UK inflation eased to a 17-month low in July, official data showed Wednesday, though it also revealed that prices of services, such as haircuts, hotels and restaurants, increased at a faster pace than the previous month.
Consumer prices rose 6.8% in July compared with a year ago, the Office for National Statistics said. That is the smallest annual rise since February 2022 and reflects falls in the price of gas and electricity after an energy price cap, set by the energy regulator, was lowered at the end of June.
“Although remaining high, food price inflation has also eased again, particularly for milk, bread and cereal,” said ONS deputy director of prices Matthew Corder.

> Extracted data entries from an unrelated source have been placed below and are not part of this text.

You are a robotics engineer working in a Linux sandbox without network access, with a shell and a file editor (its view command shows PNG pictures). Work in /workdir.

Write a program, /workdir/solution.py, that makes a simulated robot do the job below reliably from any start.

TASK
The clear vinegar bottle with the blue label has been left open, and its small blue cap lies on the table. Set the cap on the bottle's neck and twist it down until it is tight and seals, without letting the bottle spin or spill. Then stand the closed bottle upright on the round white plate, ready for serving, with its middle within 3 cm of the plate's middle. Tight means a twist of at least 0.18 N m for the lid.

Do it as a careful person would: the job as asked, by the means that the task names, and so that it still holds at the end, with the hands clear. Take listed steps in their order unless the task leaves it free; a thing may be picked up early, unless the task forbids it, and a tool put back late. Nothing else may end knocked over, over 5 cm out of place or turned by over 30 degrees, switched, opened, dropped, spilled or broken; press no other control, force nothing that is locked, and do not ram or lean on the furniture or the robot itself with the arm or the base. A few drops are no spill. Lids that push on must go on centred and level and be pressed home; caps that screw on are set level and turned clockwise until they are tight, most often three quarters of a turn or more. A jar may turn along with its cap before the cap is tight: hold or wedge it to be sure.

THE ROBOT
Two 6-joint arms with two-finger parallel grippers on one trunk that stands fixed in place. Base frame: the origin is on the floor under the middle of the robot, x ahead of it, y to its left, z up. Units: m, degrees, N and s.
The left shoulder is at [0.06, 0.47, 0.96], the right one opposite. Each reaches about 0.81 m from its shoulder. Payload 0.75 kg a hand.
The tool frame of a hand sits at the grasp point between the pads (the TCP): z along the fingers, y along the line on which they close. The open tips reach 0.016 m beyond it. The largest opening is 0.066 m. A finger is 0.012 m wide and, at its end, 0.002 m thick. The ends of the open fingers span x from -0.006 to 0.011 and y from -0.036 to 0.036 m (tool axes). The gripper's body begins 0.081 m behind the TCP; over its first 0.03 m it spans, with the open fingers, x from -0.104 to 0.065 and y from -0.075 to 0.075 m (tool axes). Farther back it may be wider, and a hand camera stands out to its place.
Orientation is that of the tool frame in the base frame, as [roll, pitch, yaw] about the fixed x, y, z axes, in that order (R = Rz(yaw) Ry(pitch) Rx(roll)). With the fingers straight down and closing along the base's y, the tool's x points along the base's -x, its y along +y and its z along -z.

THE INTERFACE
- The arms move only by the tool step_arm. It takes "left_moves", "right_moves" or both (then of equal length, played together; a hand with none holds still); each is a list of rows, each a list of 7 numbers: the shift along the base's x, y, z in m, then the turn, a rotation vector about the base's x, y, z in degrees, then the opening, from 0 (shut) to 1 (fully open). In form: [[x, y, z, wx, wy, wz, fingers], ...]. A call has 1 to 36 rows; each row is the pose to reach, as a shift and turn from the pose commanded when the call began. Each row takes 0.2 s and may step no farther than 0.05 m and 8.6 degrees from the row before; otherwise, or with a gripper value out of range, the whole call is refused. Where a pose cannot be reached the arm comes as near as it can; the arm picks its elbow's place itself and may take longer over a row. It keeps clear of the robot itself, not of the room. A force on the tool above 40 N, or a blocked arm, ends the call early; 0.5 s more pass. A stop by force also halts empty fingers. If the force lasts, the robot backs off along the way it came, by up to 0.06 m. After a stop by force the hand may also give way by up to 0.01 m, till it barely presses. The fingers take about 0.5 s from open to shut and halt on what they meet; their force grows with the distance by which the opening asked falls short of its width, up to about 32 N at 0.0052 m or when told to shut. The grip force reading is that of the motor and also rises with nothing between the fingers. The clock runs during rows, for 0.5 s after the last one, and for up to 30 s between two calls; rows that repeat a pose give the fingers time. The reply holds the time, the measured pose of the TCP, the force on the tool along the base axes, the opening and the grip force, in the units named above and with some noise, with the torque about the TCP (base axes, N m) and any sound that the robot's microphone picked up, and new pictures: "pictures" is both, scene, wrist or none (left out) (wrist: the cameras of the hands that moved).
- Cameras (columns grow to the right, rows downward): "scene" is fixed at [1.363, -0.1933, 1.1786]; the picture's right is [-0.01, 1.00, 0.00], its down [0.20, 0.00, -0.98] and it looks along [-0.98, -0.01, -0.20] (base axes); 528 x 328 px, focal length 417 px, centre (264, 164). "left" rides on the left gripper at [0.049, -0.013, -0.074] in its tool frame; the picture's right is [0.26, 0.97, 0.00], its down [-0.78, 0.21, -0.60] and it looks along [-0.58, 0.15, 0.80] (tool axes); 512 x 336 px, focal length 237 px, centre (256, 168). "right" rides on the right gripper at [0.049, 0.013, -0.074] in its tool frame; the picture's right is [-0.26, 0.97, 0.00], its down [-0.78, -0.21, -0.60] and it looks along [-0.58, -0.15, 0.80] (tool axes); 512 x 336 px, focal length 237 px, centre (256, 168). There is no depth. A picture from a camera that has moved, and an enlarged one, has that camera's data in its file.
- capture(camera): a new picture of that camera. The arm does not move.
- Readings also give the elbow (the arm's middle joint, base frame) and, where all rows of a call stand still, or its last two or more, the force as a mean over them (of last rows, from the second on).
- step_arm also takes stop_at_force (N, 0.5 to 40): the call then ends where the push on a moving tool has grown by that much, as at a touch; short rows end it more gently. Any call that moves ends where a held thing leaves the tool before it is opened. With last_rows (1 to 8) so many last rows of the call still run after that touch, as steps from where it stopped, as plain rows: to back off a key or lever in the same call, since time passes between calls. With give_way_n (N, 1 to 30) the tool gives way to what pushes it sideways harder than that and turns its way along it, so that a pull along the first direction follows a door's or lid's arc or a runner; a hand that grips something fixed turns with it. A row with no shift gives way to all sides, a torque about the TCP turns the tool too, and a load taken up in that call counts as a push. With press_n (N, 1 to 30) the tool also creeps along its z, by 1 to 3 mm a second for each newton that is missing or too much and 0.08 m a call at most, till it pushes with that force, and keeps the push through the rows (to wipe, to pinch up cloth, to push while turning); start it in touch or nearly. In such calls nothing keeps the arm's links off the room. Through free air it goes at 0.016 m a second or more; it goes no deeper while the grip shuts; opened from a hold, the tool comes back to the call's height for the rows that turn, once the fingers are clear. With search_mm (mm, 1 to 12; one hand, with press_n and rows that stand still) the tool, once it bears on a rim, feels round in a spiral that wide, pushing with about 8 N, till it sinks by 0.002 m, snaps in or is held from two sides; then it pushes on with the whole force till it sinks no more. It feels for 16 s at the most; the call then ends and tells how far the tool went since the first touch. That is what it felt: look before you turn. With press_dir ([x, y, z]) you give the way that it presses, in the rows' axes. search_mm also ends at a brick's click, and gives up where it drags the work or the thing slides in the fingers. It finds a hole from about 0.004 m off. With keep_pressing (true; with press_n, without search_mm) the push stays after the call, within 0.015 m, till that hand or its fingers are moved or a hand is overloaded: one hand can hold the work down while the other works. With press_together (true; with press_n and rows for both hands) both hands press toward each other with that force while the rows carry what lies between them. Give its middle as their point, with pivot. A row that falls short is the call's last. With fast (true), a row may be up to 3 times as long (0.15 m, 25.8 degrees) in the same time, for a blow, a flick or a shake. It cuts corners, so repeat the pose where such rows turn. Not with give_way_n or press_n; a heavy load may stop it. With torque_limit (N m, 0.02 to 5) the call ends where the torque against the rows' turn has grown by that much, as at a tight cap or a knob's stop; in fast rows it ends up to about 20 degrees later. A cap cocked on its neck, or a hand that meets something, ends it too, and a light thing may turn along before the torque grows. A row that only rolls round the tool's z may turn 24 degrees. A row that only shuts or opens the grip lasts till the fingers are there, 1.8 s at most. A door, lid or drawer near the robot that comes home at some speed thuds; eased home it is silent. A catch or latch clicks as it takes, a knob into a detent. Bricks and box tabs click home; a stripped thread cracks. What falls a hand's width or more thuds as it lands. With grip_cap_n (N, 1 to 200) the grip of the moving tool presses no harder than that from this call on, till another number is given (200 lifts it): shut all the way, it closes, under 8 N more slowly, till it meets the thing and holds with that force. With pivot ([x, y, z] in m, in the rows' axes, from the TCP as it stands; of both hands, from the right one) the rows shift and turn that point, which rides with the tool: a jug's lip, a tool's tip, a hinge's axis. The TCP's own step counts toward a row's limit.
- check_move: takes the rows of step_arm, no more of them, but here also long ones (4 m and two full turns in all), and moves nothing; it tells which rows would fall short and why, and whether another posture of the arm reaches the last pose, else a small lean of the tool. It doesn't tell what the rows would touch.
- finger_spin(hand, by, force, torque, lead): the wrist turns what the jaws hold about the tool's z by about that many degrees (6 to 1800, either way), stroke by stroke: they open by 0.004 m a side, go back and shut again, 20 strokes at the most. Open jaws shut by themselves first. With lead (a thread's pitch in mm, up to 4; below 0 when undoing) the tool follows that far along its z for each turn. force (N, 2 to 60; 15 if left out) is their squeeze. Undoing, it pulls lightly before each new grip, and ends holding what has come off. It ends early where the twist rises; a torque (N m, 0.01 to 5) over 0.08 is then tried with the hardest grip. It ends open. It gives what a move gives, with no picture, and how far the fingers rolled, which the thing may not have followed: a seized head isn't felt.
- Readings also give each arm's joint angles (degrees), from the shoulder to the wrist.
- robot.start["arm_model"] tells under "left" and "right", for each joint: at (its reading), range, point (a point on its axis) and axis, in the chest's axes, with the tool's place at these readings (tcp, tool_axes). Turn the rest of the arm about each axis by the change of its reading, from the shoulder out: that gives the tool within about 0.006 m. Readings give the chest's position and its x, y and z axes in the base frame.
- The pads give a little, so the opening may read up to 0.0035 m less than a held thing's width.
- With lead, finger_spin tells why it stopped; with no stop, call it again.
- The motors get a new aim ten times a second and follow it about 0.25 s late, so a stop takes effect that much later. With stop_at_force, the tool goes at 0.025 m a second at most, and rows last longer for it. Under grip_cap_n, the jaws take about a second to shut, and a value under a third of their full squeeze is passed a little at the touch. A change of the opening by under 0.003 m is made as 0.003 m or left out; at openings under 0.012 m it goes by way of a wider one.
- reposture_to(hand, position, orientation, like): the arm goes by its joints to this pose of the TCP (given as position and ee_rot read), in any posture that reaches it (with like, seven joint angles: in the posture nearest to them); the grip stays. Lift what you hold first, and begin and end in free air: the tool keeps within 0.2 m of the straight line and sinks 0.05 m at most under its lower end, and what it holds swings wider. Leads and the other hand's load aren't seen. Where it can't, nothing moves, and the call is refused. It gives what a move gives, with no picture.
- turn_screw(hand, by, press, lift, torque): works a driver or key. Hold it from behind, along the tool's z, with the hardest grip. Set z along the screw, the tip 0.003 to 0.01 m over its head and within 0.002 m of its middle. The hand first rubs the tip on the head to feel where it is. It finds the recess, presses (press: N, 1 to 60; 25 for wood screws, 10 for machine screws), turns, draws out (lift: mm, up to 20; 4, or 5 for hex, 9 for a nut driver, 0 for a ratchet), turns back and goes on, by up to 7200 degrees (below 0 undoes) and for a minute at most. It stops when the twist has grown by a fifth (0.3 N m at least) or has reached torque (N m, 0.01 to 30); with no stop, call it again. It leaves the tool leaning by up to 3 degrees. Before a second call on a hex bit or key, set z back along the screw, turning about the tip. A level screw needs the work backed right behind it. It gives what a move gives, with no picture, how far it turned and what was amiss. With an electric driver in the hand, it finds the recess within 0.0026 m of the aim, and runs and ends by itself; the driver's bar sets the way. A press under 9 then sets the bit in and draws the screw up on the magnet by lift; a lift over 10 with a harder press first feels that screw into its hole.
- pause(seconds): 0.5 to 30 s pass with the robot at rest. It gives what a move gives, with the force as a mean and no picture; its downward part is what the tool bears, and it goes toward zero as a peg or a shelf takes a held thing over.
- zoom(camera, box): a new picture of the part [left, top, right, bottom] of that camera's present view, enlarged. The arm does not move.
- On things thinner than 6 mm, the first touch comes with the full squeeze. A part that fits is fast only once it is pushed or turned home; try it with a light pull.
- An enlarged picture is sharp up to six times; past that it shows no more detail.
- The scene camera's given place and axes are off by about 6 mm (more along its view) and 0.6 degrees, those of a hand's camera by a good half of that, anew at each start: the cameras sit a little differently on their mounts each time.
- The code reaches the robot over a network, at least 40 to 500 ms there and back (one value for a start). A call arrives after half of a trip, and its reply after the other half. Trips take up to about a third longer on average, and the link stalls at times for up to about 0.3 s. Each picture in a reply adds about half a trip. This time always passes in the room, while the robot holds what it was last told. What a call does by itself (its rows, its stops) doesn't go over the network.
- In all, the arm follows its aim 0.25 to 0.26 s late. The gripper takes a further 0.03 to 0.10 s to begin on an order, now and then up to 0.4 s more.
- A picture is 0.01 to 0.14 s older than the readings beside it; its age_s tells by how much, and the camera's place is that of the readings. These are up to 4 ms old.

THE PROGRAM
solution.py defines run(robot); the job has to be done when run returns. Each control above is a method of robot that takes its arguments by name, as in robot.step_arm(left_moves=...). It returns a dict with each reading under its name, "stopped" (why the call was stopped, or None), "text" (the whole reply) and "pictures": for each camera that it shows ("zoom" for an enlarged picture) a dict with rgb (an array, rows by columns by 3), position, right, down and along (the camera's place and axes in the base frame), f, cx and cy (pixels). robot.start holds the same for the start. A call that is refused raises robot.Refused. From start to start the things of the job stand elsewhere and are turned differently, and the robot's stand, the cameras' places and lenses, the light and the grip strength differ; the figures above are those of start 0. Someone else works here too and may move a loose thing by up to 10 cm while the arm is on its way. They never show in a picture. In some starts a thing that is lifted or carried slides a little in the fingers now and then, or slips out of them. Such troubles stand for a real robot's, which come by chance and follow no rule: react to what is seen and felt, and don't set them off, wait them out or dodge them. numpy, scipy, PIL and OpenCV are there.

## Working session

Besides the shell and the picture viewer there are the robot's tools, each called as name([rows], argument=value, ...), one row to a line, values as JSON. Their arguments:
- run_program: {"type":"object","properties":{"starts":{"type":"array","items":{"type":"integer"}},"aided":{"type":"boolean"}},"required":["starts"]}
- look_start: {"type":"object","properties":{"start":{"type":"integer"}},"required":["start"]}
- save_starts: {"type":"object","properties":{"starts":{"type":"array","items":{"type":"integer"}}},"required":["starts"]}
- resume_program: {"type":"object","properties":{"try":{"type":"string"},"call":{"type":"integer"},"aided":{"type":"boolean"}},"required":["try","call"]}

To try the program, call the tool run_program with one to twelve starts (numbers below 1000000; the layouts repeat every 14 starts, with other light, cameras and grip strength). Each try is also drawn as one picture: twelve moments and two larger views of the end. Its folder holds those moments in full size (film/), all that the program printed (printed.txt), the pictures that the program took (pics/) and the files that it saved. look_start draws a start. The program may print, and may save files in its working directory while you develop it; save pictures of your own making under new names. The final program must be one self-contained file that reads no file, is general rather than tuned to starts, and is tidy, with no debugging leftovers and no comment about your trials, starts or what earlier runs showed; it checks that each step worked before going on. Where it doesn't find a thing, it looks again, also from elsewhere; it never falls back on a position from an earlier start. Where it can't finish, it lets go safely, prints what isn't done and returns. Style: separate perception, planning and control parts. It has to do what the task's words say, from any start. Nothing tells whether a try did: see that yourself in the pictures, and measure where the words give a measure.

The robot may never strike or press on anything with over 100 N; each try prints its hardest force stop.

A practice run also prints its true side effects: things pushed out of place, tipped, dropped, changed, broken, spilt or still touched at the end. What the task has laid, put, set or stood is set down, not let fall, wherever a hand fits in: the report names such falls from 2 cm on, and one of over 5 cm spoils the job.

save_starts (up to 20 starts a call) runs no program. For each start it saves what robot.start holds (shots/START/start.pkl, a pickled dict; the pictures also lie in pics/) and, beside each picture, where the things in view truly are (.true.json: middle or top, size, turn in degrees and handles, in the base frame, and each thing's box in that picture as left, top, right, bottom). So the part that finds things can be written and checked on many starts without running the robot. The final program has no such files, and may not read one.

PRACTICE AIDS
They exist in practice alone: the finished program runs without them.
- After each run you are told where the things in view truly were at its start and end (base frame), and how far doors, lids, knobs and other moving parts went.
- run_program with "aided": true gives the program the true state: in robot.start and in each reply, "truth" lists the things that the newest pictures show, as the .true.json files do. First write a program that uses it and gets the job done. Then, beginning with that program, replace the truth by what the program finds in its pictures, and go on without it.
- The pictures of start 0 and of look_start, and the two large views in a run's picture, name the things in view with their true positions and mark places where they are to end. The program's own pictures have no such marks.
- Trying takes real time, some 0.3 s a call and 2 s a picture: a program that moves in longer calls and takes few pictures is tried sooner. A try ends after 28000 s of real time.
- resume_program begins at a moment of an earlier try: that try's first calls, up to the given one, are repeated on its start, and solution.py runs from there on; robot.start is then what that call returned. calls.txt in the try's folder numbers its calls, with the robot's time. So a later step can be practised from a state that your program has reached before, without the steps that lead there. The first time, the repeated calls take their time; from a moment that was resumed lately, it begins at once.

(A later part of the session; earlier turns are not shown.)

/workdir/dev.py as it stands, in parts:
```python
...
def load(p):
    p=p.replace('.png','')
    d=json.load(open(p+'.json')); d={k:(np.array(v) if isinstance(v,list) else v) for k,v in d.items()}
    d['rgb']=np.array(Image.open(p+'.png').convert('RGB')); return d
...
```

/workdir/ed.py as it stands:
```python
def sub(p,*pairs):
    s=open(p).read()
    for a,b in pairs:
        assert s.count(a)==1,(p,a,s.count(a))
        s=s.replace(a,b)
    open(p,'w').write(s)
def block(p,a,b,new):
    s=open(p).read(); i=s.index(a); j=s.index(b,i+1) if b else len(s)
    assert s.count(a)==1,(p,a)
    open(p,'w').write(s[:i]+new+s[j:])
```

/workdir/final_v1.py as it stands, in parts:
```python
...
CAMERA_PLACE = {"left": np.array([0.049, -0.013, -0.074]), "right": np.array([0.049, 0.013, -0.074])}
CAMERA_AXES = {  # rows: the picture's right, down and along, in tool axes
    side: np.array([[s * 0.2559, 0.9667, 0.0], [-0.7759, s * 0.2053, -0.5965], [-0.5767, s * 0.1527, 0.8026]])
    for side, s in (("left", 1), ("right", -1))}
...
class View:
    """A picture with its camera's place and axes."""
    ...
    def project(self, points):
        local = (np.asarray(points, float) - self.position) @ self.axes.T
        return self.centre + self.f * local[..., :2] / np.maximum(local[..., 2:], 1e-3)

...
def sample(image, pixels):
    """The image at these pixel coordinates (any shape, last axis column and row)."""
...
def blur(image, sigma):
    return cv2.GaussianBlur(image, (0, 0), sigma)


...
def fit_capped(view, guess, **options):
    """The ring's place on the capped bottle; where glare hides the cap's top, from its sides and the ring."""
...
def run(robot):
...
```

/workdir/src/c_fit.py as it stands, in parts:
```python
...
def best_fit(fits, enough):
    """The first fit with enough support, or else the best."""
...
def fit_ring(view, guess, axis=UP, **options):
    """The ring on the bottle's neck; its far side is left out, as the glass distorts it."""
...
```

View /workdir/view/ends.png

Food price inflation slowed to 14.9% in July, from 17.4% in June, with prices still rising strongly but less than in June.
In less good news, services inflation accelerated last month to 7.4%, from 7.2% in June. That offset a fall in the cost of goods, leaving core inflation unchanged at 6.9%. Core inflation is closely watched by the Bank of England because it strips out volatile food and energy costs and is a better gauge of the underlying trend in prices.
The latest figures will worry policymakers and highlight that the battle against inflation is far from won.
They also follow an official release Tuesday that showed the fastest annual growth in wages since records began, adding to fears of a dreaded “wage-price spiral” when rising pay and prices feed into each other, causing inflation to become entrenched.
“With labor costs being the bulk of the expense for services providers, the Bank of England may deem that more work has to be done to ensure that services price inflation is contained,” said Ellie Henderson, an economist at Investec in London.
Financial markets are pricing in an approximately 90% chance of a quarter-percentage-point hike next month, which would take the central bank’s benchmark interest rate to 5.5% — the highest since December 2007.
“The bar for more rate rises is relatively high after September as officials now have policy at a restrictive level,” said Jamie Dutta, an analyst at stockbroker Vantage.